Out of roughly 26,000 retirees working in California public schools in 2007, about 9,100 got exemptions. Until this January, any educator could come back and earn unrestricted money if they retired from school employment for at least a year. No approval was needed.

Even with the golden handshake, it’s debatable whether returned retirees really cost San Diego Unified. Retirees cost an estimated 17 to 20 percent less than ordinary workers because they don’t get benefits or pension contributions, said Chief Human Resources Officer Sam Wong. And if nobody in the school district can do the work, hiring a retiree costs the same as hiring an outside employee or group, Knott said.

“The real question with bringing someone back is whether the work is necessary for the district,” said Ron Bennett, president of School Services of California, which consults school districts on management and finance. “And if it’s necessary, whether they hire a young part-time teacher or a retiree, the economics are pretty much the same.”

But rehiring employees who are still reaping paychecks for leaving the school district frustrates parents such as David Page, who questioned the wisdom of the golden handshake. Page leads a for schools that receive federal funding for low-income students, and told federal investigators to study whether federal funds were misspent on the bonuses.

Comebacks are a hidden cost of golden handshakes that go unnoticed in budget calculations, he said. Though San Diego Unified estimated beforehand that it would save $7.7 million, Leighton said the school district hasn’t calculated how much the golden handshake ultimately saved — or cost. Rehiring the workers chips away at any savings, Page said, and it illustrates the brain drain that San Diego Unified suffered by paying away its most senior employees.

“All these peoples with master’s degrees and years of service left, and then they hurried up and found them again,” Page said. “What did that cost us?”

Offering the golden handshake was considered a gentler way to cut employees than laying off the newest teachers and classified staff, as San Diego Unified did this year.
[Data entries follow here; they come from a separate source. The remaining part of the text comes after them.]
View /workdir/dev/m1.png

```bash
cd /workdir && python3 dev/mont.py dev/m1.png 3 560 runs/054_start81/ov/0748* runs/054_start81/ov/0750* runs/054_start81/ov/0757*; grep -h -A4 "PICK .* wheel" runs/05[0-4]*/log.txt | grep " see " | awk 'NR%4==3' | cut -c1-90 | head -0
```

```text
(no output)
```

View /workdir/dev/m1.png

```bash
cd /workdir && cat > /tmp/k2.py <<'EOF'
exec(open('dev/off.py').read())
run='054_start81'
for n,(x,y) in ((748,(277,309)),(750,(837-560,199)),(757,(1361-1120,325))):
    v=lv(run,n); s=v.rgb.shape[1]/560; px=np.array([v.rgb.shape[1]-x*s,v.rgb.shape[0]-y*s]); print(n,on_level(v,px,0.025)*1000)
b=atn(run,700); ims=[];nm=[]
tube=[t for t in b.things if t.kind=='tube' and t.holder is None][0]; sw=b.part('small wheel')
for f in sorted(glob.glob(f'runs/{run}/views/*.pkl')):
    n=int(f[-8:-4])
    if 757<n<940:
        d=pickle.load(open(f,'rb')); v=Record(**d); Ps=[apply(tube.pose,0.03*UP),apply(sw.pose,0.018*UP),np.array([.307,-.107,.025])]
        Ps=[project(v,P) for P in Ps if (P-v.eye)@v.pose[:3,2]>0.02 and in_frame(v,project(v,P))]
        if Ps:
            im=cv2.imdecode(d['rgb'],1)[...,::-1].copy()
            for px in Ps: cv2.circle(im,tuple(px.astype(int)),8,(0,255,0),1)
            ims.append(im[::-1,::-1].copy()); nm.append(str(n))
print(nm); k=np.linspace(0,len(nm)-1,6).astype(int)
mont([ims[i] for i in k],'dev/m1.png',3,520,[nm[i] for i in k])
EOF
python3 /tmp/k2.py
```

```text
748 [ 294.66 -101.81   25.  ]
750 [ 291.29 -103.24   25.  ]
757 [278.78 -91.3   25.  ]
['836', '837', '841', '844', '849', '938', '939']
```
But when Knott returned to counsel San Diego Unified on how to weather this year’s budget crisis, he dissuaded the school board from offering another exit bonus.

“You’re paying somebody to do something they were going to do anyway,” Knott said. That can help in a single tough year, but when budget problems persist, speeding up retirements means you have fewer retirees in following years. “And they didn’t factor in costs for having to bring people back.”

The phenomenon also raises questions about protections against gaming the teachers’ pension system. Retired employees who go back to work in public schools must get approval to earn above a roughly $28,000 limit while keeping their pension. If they don’t, each dollar they earn above the limit is deducted from their pension. Human resources chief Wong said CalSTRS demands exacting evidence of why a rehired retiree should keep their full pension — an emergency vacancy, for example.

But CalSTRS spokeswoman Sherry Reser said the pension system doesn’t police who gets the exemptions. While the system has guidelines about when school districts can grant exemptions, it doesn’t judge whether employees meet those criteria, “only the completeness of the paperwork,” Reser said. School districts decide which employees are eligible to keep their full pensions while earning above the limit.

Exemptions are “fairly routine, and I’m not sure it’s a good idea,” said school board member John de Beck. “I can’t remember the state ever telling us no.”

Because school districts have already paid for pensions when retirees return, they have little stake in stopping abuses of the pension system, said University of Arkansas economics and education reform professor Robert Costrell. And it’s not the employees’ fault, he said. When retirement incentives push useful employees out the door, it makes economic sense to come back and keep earning.

“You push these expenditures onto the system as a whole, and it has some impact for individual [districts] — but a very small one,” said Costrell. “The problem is when everybody ends up doing it. … Double dipping is a rational response to an irrational system.”